You toss around the word physics but you obviously don't have a grasp of it and I never said "full pressure". 5 psi of an uncompressible liquid will move enough volume to adequately lube the parts you so cherish. Remember, the factory idiot light sender operates in the 5-7 psi range so, even at idle, 5 psi is adequate and the starter speed is even lower.

Both the suction and pressure block passages of the BB are above the level of the pump, this means the pump has a "head" which keeps the rotors primed so the first revolution of the rotors of a fixed-displacement pump moves a specific amount of oil. Since the oil pressure takeoff is on the opposite end of the block from the pump, the pressure buildup won't show immediately, but it's there Maintaining the prime of the pump is the job of the filter check valve, cheap or used-up filters won't maintain the prime thus the check valve plays an important role in startup pressure.

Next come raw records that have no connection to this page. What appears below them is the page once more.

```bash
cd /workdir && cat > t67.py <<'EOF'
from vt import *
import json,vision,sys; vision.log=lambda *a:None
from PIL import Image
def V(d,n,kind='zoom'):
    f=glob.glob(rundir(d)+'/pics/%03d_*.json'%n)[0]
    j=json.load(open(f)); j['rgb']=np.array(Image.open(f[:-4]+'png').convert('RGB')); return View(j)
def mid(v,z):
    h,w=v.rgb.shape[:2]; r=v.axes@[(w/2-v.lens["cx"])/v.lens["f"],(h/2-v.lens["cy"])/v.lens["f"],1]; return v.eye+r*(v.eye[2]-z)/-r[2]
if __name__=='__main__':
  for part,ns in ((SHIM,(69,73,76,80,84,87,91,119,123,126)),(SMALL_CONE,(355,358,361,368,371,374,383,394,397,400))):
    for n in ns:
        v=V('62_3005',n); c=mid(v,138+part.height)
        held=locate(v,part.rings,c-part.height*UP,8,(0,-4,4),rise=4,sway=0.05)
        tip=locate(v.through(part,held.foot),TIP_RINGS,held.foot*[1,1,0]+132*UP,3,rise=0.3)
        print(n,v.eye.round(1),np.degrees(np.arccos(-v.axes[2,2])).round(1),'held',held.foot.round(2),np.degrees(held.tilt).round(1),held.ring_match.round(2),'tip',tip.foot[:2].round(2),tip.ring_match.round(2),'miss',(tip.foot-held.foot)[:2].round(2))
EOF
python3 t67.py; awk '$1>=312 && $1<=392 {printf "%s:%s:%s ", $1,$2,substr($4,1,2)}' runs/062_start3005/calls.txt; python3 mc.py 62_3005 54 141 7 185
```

I'll repeat what I said earlier, anecdotal experience comparing HV pumps to standard volume pumps is worthless without actual comparison in situ. If you have a worn out pump and replace it with a HV how do you know that a standard pump wouldn't have worked just as well? And, if you routinely install a HV pump at every overhaul, how do you know the standard pump wouldn't work as well.

It seems that bragging about oil pressure is right up there with golf scores and penis length but high pressure isn't always as desirable as the braggers make it out to be.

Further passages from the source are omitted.